Fuel prices rise

Ahmed Kotb , Tuesday 27 Apr 2021

The prices of fuel products in Egypt have increased for the first time since 2019, reports Ahmed Kotb

Fuel prices rise
photo: Reuters

The Ministry of Petroleum’s Automatic Fuel Pricing Committee (AFPC) decided on Friday to increase fuel prices by LE0.25 per litre, bringing the per-litre prices of 80-octane, 92-octane, and 95-octane fuel to LE6.5, LE7.75, and LE8.75, respectively.

The committee also decided to keep the price of diesel unchanged at LE6.75 per litre, as well as the price of mazut fuel for industrial use at LE3.9 per ton.

These are the first price increases for fuel products since 2019 when the government applied a fifth and final tranche of fuel-subsidy cuts and adopted a quarterly indexation system under which fuel prices have been reviewed every three months by the AFPC since October 2019.

Hamdi Abdel-Aziz, spokesman for the Ministry of Petroleum, said that severe fluctuations had occurred in oil prices over the last few months.

He said during a phone call on Extra News TV channel that this had prompted the committee to re-evaluate the situation, taking into account the exceptional circumstances that the world is going through due to the Covid-19 pandemic and that have impacted the Egyptian economy.

Three factors had influenced the committee’s decision, he said. First was the price of Brent crude oil, the benchmark for the international oil market, the second was the exchange rate of the dollar against the Egyptian pound, and the third was the cost of trading fuel products.

Brent crude is expected to average around $61 per barrel in 2021. It stood at around $66 per barrel on Tuesday this week, representing a rebound from the 2020 average of around $42 per barrel.

The surge has raised concerns over its effect on transport costs, the prices of goods, and inflation.

The government denied on Monday that it would be increasing passenger fares for mass transportation as a result of increasing fuel prices.

Egypt’s minister of local development announced that governors would coordinate with security directorates and traffic departments to intensify campaigns in parking lots and various means of transportation to deal decisively with any attempts to hike previously decided tariffs.

Traders played down the effects of the latest increases on the prices of commodities in the marketplace. Ahmed Idris, head of the Agricultural Crops Division at the Cairo Chamber of Commerce, said that the prices of beans and legumes would not increase due to the increases in fuel prices.

“Gasoline is mostly used in private cars, and it is rarely used in vehicles transporting goods,” he added.

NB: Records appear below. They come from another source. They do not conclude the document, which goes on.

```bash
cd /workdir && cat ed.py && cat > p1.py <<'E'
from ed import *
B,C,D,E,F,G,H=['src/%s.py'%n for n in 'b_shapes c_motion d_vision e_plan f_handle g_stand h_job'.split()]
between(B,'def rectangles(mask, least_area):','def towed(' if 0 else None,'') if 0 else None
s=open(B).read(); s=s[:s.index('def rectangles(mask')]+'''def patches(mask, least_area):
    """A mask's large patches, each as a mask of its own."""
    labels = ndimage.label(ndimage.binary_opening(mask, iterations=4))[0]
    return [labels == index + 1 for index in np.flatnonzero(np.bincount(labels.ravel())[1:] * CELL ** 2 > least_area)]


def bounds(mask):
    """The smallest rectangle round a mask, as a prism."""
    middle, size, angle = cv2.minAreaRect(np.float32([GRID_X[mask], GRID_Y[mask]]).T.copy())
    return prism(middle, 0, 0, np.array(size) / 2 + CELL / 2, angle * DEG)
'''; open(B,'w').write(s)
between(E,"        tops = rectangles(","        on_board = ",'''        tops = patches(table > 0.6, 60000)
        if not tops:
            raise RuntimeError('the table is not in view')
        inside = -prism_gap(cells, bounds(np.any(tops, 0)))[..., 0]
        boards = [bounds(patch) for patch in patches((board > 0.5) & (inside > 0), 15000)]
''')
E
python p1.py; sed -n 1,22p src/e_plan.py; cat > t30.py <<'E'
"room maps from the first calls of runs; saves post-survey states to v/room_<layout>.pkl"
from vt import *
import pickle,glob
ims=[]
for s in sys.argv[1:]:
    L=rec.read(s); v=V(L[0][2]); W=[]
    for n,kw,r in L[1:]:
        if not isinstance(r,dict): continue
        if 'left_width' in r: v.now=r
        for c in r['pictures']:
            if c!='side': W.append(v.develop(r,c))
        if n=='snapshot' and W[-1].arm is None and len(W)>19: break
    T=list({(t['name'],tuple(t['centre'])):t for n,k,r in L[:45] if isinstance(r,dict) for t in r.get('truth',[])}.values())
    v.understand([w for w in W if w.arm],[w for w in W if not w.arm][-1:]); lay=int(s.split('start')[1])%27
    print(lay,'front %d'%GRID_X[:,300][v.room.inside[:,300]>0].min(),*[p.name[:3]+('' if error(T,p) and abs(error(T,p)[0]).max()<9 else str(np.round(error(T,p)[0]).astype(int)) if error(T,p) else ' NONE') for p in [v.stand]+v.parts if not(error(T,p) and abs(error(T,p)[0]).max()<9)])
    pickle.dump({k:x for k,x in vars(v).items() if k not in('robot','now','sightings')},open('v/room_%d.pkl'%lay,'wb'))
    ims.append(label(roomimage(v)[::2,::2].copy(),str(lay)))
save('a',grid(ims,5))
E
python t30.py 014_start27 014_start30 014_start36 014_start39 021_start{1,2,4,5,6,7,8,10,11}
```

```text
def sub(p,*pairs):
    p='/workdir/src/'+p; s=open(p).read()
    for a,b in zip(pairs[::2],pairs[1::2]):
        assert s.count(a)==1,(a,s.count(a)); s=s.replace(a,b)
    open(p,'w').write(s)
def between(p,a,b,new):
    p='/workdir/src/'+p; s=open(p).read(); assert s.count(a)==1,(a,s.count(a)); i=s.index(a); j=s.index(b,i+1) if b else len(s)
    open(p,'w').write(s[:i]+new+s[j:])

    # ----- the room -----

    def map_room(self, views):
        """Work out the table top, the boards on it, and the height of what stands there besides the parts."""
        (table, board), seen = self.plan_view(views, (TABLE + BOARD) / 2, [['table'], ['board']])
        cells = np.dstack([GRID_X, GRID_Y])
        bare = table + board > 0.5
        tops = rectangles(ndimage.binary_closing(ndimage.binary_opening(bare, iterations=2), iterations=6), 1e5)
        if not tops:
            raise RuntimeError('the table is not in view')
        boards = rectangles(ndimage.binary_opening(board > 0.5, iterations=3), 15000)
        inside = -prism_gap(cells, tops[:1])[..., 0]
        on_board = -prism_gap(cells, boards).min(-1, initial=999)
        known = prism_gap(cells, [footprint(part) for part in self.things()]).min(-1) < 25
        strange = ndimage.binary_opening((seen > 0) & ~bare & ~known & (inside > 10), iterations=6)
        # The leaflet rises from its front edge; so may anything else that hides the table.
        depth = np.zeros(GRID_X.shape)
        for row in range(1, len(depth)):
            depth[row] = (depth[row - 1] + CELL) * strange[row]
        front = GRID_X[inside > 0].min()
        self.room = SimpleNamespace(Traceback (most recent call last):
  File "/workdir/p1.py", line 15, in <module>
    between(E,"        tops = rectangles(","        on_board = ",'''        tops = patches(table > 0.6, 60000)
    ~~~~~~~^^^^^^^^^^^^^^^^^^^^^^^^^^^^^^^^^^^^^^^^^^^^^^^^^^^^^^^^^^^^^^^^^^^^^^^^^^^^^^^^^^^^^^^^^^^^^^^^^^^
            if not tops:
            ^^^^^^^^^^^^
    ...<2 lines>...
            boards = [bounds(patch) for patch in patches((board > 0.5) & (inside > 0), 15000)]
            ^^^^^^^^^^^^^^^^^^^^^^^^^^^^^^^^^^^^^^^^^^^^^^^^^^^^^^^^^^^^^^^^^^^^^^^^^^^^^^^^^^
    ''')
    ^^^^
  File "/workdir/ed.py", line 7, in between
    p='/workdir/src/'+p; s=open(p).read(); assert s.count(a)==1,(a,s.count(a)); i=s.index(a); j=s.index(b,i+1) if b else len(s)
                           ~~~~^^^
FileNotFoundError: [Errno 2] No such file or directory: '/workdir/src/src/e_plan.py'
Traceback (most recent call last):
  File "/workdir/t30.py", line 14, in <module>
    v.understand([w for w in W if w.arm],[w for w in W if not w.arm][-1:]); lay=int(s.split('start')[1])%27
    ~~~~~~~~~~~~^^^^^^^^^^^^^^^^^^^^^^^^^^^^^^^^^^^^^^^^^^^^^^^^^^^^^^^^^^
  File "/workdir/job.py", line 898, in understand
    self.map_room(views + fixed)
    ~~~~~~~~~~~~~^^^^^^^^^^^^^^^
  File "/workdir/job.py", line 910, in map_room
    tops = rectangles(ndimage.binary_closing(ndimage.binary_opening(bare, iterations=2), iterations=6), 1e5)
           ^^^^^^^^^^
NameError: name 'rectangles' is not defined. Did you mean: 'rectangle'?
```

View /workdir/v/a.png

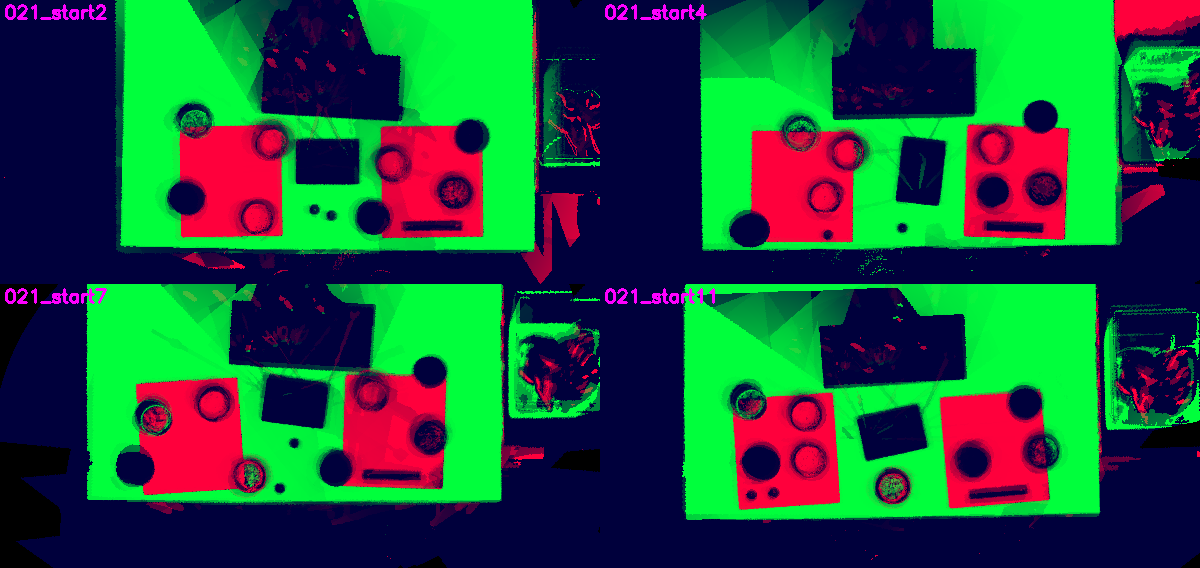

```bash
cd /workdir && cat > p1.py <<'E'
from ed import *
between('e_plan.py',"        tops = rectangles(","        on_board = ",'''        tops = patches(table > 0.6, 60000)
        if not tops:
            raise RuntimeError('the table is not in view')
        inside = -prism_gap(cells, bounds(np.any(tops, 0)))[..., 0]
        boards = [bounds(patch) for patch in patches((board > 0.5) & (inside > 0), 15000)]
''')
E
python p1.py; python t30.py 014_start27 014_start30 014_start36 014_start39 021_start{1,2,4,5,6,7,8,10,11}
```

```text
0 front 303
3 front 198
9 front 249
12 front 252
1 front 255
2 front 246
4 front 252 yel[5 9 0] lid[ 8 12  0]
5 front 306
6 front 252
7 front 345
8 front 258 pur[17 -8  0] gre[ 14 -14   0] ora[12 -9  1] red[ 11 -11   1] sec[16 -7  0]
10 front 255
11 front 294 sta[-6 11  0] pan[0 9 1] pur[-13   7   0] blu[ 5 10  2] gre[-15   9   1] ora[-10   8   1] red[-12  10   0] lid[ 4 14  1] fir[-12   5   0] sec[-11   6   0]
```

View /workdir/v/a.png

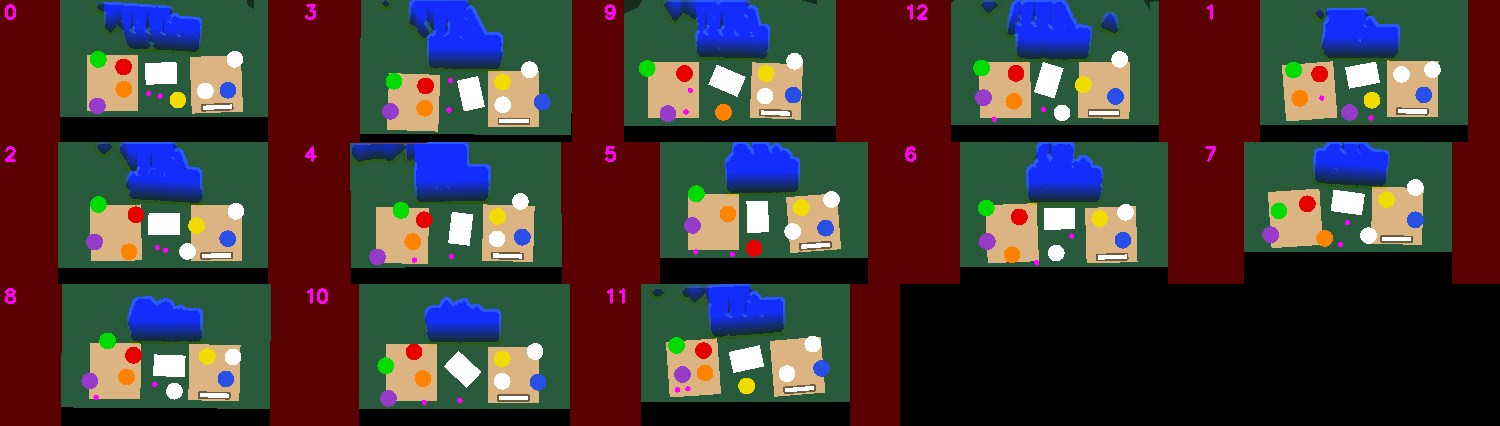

He said that goods transport was mostly carried out by vehicles using diesel rather than gasoline and that the price of diesel had not increased. As a result, there would be no additional cost in bringing goods to market. 

The last major increases in gasoline prices came in the summer of 2019. In October 2019, the adoption of the quarterly indexation system meant that the prices of all types of gasoline were reduced by between 2.8 per cent and 3.7 per cent.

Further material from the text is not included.